SPSS Statistics (version 24.0) was used for the statistical analyses. Continuous data are expressed as mean ± SD or as the median (interquartile range) where appropriate. Categorical data are expressed as frequencies (%). Categorical data are analyzed by Chi-square and continuous data by a paired t-test.

3. Results

A total of 86 patients were identified who were receiving maintenance treatment with Remicade® or Inflectra® and were switched to Flixabi®. Seven patients were excluded due to immature data at the time of data collection. None of the patients switched infliximab brands before. Patients had an average age of 51.8 years (SD 11.1), had a disease duration of almost 9.8 years (SD 6.5), and were treated with infliximab (Remicade® or biosimilar in-fliximab Inflectra®) for a mean duration of 4.4 years (SD 2.7). All patients were treated at a dose of 5 mg/kg except for one patient who was treated with 7.5 mg/kg. The dose did not change in the time after switching for any patient. Treatment intervals were the same for 60 (76%) patients during follow-up, whereas the interval was prolonged with one and two weeks for respectively eight (10%) and 10 (13%) patients. Only one patient was dosed at a one-week shorter interval after switching. Half of the patients had a pulmonary treatment indication. A complete overview of the baseline characteristics is presented in Table 1.

3.1. Primary Endpoint

None of the 79 patients included in this study had to discontinue infliximab during the first 6 months after active switching from infliximab originator to a biosimilar or within the group of infliximab biosimilars.

3.2. Secondary Endpoints

3.2.1. Safety

Out of thirteen patients who reported adverse events related to infliximab prior to switching, three patients also reported an adverse event related to Flixabi® treatment. In total, five patients reported an adverse event related to Flixabi® treatment. No major adverse events were reported. None of the patients experienced infusion reactions.

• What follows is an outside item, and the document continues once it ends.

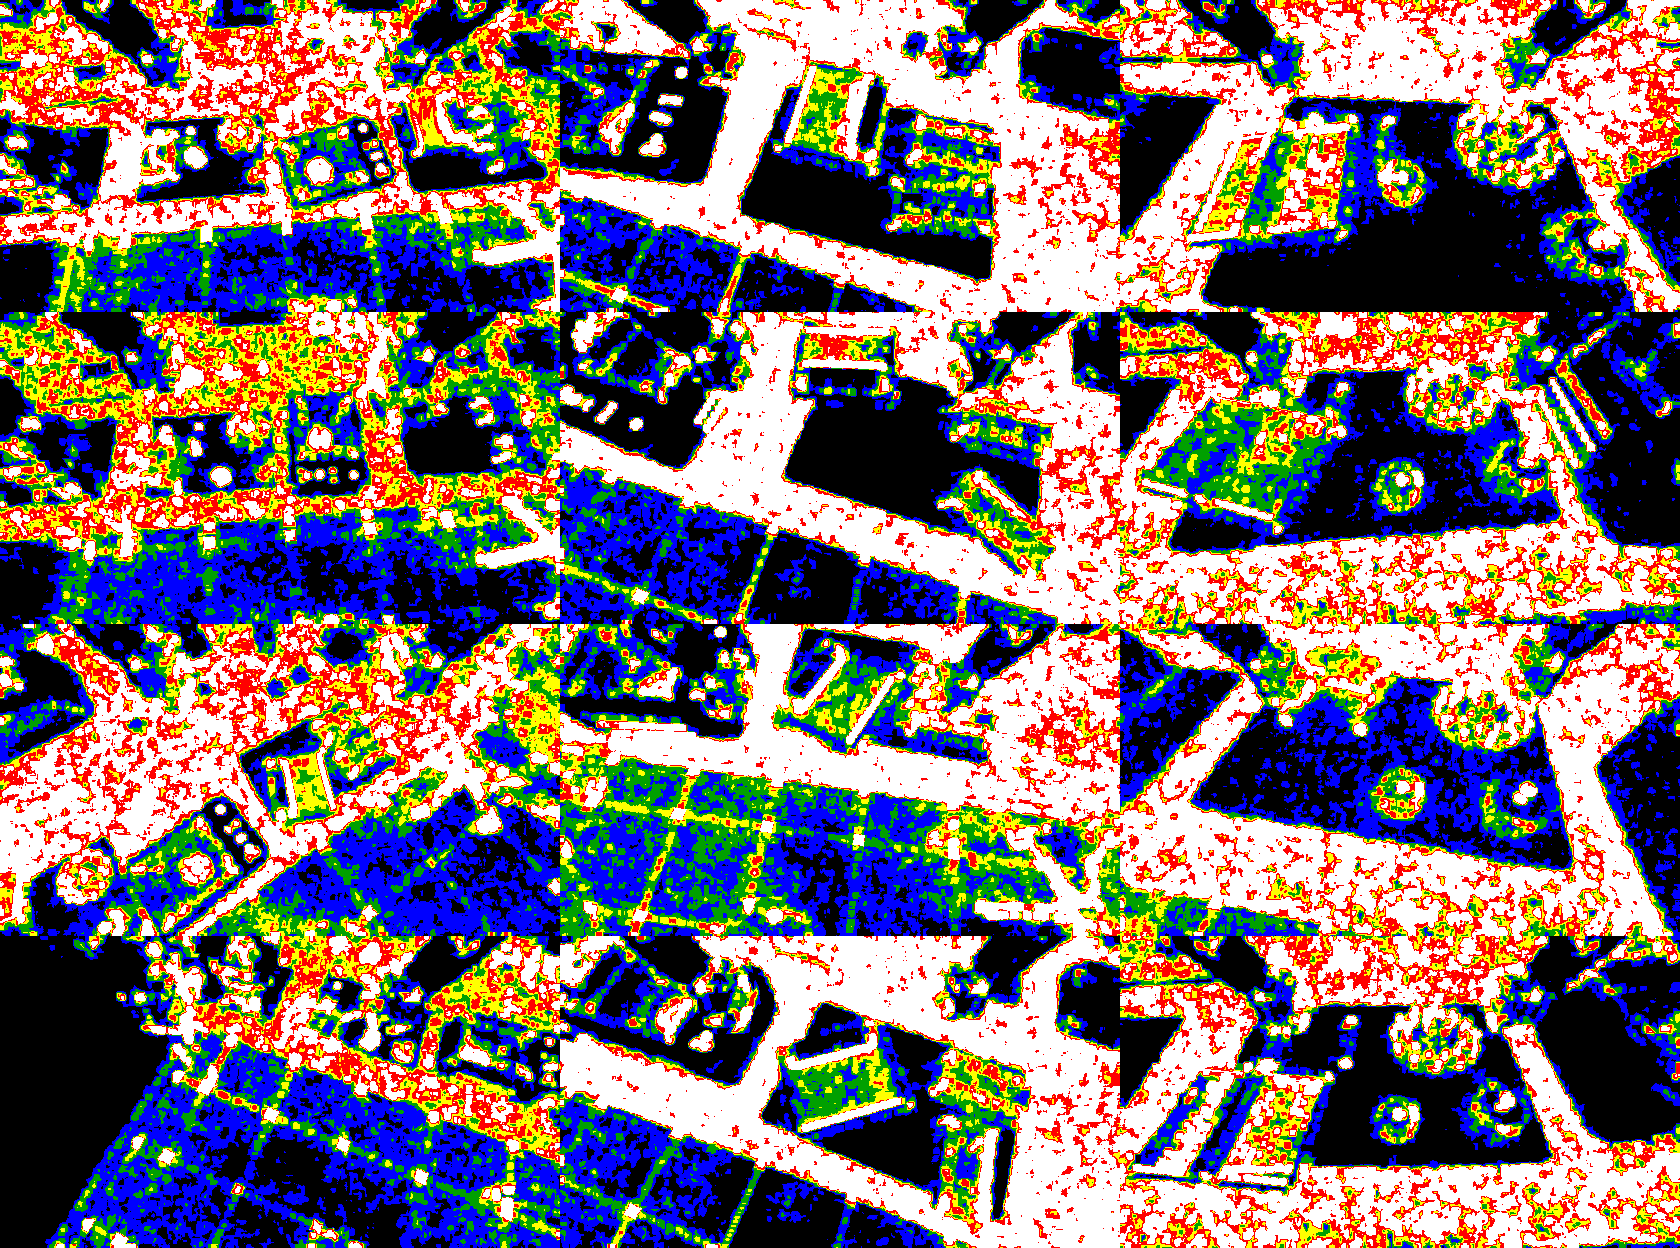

Two patients experienced general malaise and three patients experienced arthralgia or muscle strains who were switched back to Remicade®. Two patients were switched back after 6, 5, and 9 months and reported an increase in quality of life after the switch back to Remicade®. Infliximab trough levels did not vary significantly over time regardless of Remicade® or Flixabi® treatment for both patients. An overview of the adverse events related to infliximab presented in Table 2.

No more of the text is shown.